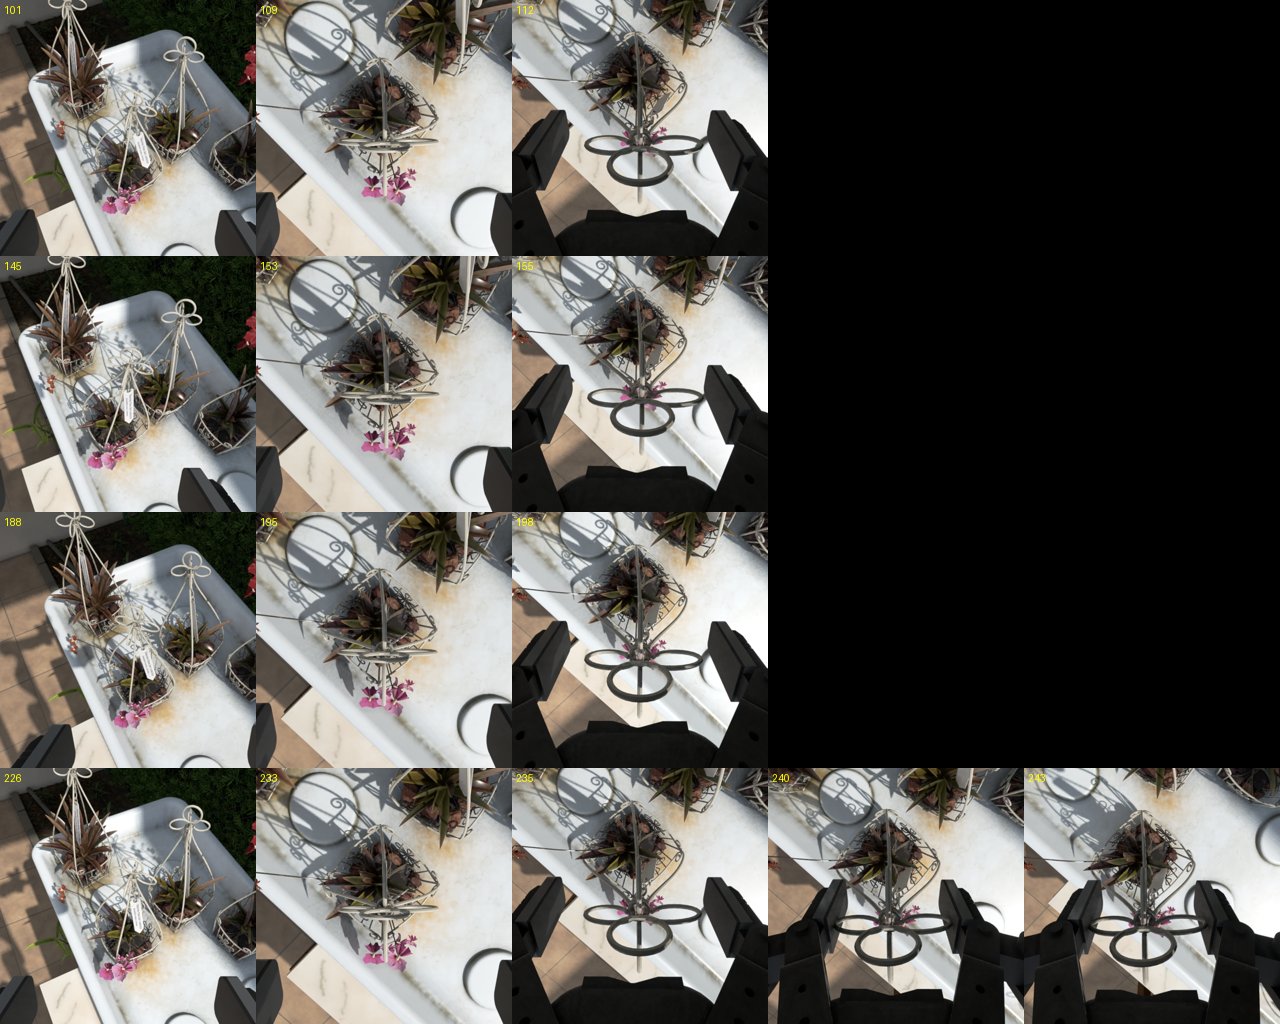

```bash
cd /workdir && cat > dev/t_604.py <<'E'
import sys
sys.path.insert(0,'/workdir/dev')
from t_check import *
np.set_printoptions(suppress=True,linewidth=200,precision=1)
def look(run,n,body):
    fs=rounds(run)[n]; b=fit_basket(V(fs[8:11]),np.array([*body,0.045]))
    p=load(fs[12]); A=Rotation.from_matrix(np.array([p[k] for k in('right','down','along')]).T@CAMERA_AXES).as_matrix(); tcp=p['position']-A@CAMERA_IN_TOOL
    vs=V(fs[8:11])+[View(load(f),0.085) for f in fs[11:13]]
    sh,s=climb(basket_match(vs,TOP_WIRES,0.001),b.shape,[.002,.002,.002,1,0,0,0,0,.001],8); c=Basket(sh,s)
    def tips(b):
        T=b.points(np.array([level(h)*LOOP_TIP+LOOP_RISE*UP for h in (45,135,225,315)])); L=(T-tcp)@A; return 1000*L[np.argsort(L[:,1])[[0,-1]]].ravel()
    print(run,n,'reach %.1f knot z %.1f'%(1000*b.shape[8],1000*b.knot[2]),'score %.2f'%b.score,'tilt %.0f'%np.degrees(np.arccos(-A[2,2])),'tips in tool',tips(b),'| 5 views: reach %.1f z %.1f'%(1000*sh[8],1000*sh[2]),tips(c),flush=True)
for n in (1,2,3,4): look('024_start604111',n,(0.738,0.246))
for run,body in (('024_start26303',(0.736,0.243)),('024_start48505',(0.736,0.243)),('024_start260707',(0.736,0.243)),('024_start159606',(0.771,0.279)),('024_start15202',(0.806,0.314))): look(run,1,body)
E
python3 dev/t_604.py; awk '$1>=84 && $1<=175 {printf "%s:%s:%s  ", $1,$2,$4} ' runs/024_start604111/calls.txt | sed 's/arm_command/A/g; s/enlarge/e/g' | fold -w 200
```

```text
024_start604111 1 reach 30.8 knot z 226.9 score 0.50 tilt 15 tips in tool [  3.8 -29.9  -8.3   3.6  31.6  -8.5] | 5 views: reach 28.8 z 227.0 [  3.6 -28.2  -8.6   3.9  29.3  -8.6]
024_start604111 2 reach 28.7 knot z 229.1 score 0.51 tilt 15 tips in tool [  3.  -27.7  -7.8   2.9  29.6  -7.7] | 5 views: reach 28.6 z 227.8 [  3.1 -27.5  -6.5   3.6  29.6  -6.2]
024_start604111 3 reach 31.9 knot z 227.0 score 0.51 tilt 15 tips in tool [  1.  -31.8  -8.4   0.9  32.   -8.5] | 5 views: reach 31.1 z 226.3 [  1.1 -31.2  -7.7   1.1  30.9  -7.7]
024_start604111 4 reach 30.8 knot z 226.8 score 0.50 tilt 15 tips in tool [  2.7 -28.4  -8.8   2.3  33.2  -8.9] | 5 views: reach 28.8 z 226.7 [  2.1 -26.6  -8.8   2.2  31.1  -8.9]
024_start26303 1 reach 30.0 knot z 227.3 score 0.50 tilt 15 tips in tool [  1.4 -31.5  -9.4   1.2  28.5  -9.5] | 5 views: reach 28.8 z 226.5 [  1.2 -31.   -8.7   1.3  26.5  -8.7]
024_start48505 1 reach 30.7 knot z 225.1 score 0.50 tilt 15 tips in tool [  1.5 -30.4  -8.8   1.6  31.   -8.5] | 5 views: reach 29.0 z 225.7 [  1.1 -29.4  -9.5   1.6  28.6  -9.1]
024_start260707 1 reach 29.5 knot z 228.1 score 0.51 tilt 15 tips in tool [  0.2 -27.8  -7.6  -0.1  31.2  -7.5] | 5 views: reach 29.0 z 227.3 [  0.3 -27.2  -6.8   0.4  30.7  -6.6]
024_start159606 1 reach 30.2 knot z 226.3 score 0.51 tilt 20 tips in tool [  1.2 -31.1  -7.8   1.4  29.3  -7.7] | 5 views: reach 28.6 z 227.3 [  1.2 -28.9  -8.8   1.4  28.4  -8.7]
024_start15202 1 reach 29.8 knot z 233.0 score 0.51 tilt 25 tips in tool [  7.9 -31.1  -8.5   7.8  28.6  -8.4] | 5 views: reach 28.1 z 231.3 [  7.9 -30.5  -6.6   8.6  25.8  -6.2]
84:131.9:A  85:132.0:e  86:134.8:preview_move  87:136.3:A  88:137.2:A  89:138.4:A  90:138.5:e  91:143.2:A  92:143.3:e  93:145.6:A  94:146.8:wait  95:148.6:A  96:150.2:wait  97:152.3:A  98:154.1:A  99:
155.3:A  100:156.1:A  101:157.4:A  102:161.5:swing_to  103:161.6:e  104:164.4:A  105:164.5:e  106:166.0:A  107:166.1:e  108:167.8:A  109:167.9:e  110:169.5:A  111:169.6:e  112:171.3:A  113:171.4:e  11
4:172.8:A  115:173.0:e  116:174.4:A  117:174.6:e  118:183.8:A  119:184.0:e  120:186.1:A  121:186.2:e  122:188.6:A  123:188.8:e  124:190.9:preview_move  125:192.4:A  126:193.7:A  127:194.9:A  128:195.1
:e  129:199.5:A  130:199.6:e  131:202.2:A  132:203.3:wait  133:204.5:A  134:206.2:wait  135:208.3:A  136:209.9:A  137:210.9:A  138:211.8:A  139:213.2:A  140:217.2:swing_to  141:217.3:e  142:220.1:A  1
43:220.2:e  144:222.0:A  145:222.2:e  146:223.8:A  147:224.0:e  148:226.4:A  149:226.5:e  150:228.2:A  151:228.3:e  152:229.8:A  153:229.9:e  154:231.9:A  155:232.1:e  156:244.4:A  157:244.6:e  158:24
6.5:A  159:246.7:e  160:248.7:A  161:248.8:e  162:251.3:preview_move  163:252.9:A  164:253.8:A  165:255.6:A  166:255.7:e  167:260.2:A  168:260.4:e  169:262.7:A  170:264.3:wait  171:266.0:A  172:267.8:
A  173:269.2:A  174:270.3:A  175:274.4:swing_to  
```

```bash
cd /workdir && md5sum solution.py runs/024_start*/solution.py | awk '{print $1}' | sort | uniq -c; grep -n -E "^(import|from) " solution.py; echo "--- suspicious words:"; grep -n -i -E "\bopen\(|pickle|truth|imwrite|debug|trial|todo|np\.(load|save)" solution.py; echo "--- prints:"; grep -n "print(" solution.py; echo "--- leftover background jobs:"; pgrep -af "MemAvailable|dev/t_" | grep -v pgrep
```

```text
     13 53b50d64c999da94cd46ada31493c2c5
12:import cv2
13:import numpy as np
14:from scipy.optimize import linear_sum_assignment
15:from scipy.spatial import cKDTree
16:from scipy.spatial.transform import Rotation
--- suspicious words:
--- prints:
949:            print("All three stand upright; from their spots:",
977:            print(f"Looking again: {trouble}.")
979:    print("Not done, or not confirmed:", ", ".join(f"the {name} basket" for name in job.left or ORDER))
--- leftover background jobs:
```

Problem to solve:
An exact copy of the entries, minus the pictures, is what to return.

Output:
```bash
cd /workdir && cat > dev/t_604.py <<'E'
import sys
sys.path.insert(0,'/workdir/dev')
from t_check import *
np.set_printoptions(suppress=True,linewidth=200,precision=1)
def look(run,n,body):
    fs=rounds(run)[n]; b=fit_basket(V(fs[8:11]),np.array([*body,0.045]))
    p=load(fs[12]); A=Rotation.from_matrix(np.array([p[k] for k in('right','down','along')]).T@CAMERA_AXES).as_matrix(); tcp=p['position']-A@CAMERA_IN_TOOL
    vs=V(fs[8:11])+[View(load(f),0.085) for f in fs[11:13]]
    sh,s=climb(basket_match(vs,TOP_WIRES,0.001),b.shape,[.002,.002,.002,1,0,0,0,0,.001],8); c=Basket(sh,s)
    def tips(b):
        T=b.points(np.array([level(h)*LOOP_TIP+LOOP_RISE*UP for h in (45,135,225,315)])); L=(T-tcp)@A; return 1000*L[np.argsort(L[:,1])[[0,-1]]].ravel()
    print(run,n,'reach %.1f knot z %.1f'%(1000*b.shape[8],1000*b.knot[2]),'score %.2f'%b.score,'tilt %.0f'%np.degrees(np.arccos(-A[2,2])),'tips in tool',tips(b),'| 5 views: reach %.1f z %.1f'%(1000*sh[8],1000*sh[2]),tips(c),flush=True)
for n in (1,2,3,4): look('024_start604111',n,(0.738,0.246))
for run,body in (('024_start26303',(0.736,0.243)),('024_start48505',(0.736,0.243)),('024_start260707',(0.736,0.243)),('024_start159606',(0.771,0.279)),('024_start15202',(0.806,0.314))): look(run,1,body)
E
python3 dev/t_604.py; awk '$1>=84 && $1<=175 {printf "%s:%s:%s  ", $1,$2,$4} ' runs/024_start604111/calls.txt | sed 's/arm_command/A/g; s/enlarge/e/g' | fold -w 200
```

```text
024_start604111 1 reach 30.8 knot z 226.9 score 0.50 tilt 15 tips in tool [  3.8 -29.9  -8.3   3.6  31.6  -8.5] | 5 views: reach 28.8 z 227.0 [  3.6 -28.2  -8.6   3.9  29.3  -8.6]
024_start604111 2 reach 28.7 knot z 229.1 score 0.51 tilt 15 tips in tool [  3.  -27.7  -7.8   2.9  29.6  -7.7] | 5 views: reach 28.6 z 227.8 [  3.1 -27.5  -6.5   3.6  29.6  -6.2]
024_start604111 3 reach 31.9 knot z 227.0 score 0.51 tilt 15 tips in tool [  1.  -31.8  -8.4   0.9  32.   -8.5] | 5 views: reach 31.1 z 226.3 [  1.1 -31.2  -7.7   1.1  30.9  -7.7]
024_start604111 4 reach 30.8 knot z 226.8 score 0.50 tilt 15 tips in tool [  2.7 -28.4  -8.8   2.3  33.2  -8.9] | 5 views: reach 28.8 z 226.7 [  2.1 -26.6  -8.8   2.2  31.1  -8.9]
024_start26303 1 reach 30.0 knot z 227.3 score 0.50 tilt 15 tips in tool [  1.4 -31.5  -9.4   1.2  28.5  -9.5] | 5 views: reach 28.8 z 226.5 [  1.2 -31.   -8.7   1.3  26.5  -8.7]
024_start48505 1 reach 30.7 knot z 225.1 score 0.50 tilt 15 tips in tool [  1.5 -30.4  -8.8   1.6  31.   -8.5] | 5 views: reach 29.0 z 225.7 [  1.1 -29.4  -9.5   1.6  28.6  -9.1]
024_start260707 1 reach 29.5 knot z 228.1 score 0.51 tilt 15 tips in tool [  0.2 -27.8  -7.6  -0.1  31.2  -7.5] | 5 views: reach 29.0 z 227.3 [  0.3 -27.2  -6.8   0.4  30.7  -6.6]
024_start159606 1 reach 30.2 knot z 226.3 score 0.51 tilt 20 tips in tool [  1.2 -31.1  -7.8   1.4  29.3  -7.7] | 5 views: reach 28.6 z 227.3 [  1.2 -28.9  -8.8   1.4  28.4  -8.7]
024_start15202 1 reach 29.8 knot z 233.0 score 0.51 tilt 25 tips in tool [  7.9 -31.1  -8.5   7.8  28.6  -8.4] | 5 views: reach 28.1 z 231.3 [  7.9 -30.5  -6.6   8.6  25.8  -6.2]
84:131.9:A  85:132.0:e  86:134.8:preview_move  87:136.3:A  88:137.2:A  89:138.4:A  90:138.5:e  91:143.2:A  92:143.3:e  93:145.6:A  94:146.8:wait  95:148.6:A  96:150.2:wait  97:152.3:A  98:154.1:A  99:
155.3:A  100:156.1:A  101:157.4:A  102:161.5:swing_to  103:161.6:e  104:164.4:A  105:164.5:e  106:166.0:A  107:166.1:e  108:167.8:A  109:167.9:e  110:169.5:A  111:169.6:e  112:171.3:A  113:171.4:e  11
4:172.8:A  115:173.0:e  116:174.4:A  117:174.6:e  118:183.8:A  119:184.0:e  120:186.1:A  121:186.2:e  122:188.6:A  123:188.8:e  124:190.9:preview_move  125:192.4:A  126:193.7:A  127:194.9:A  128:195.1
:e  129:199.5:A  130:199.6:e  131:202.2:A  132:203.3:wait  133:204.5:A  134:206.2:wait  135:208.3:A  136:209.9:A  137:210.9:A  138:211.8:A  139:213.2:A  140:217.2:swing_to  141:217.3:e  142:220.1:A  1
43:220.2:e  144:222.0:A  145:222.2:e  146:223.8:A  147:224.0:e  148:226.4:A  149:226.5:e  150:228.2:A  151:228.3:e  152:229.8:A  153:229.9:e  154:231.9:A  155:232.1:e  156:244.4:A  157:244.6:e  158:24
6.5:A  159:246.7:e  160:248.7:A  161:248.8:e  162:251.3:preview_move  163:252.9:A  164:253.8:A  165:255.6:A  166:255.7:e  167:260.2:A  168:260.4:e  169:262.7:A  170:264.3:wait  171:266.0:A  172:267.8:
A  173:269.2:A  174:270.3:A  175:274.4:swing_to  
```

```bash
cd /workdir && md5sum solution.py runs/024_start*/solution.py | awk '{print $1}' | sort | uniq -c; grep -n -E "^(import|from) " solution.py; echo "--- suspicious words:"; grep -n -i -E "\bopen\(|pickle|truth|imwrite|debug|trial|todo|np\.(load|save)" solution.py; echo "--- prints:"; grep -n "print(" solution.py; echo "--- leftover background jobs:"; pgrep -af "MemAvailable|dev/t_" | grep -v pgrep
```

```text
     13 53b50d64c999da94cd46ada31493c2c5
12:import cv2
13:import numpy as np
14:from scipy.optimize import linear_sum_assignment
15:from scipy.spatial import cKDTree
16:from scipy.spatial.transform import Rotation
--- suspicious words:
--- prints:
949:            print("All three stand upright; from their spots:",
977:            print(f"Looking again: {trouble}.")
979:    print("Not done, or not confirmed:", ", ".join(f"the {name} basket" for name in job.left or ORDER))
--- leftover background jobs:
```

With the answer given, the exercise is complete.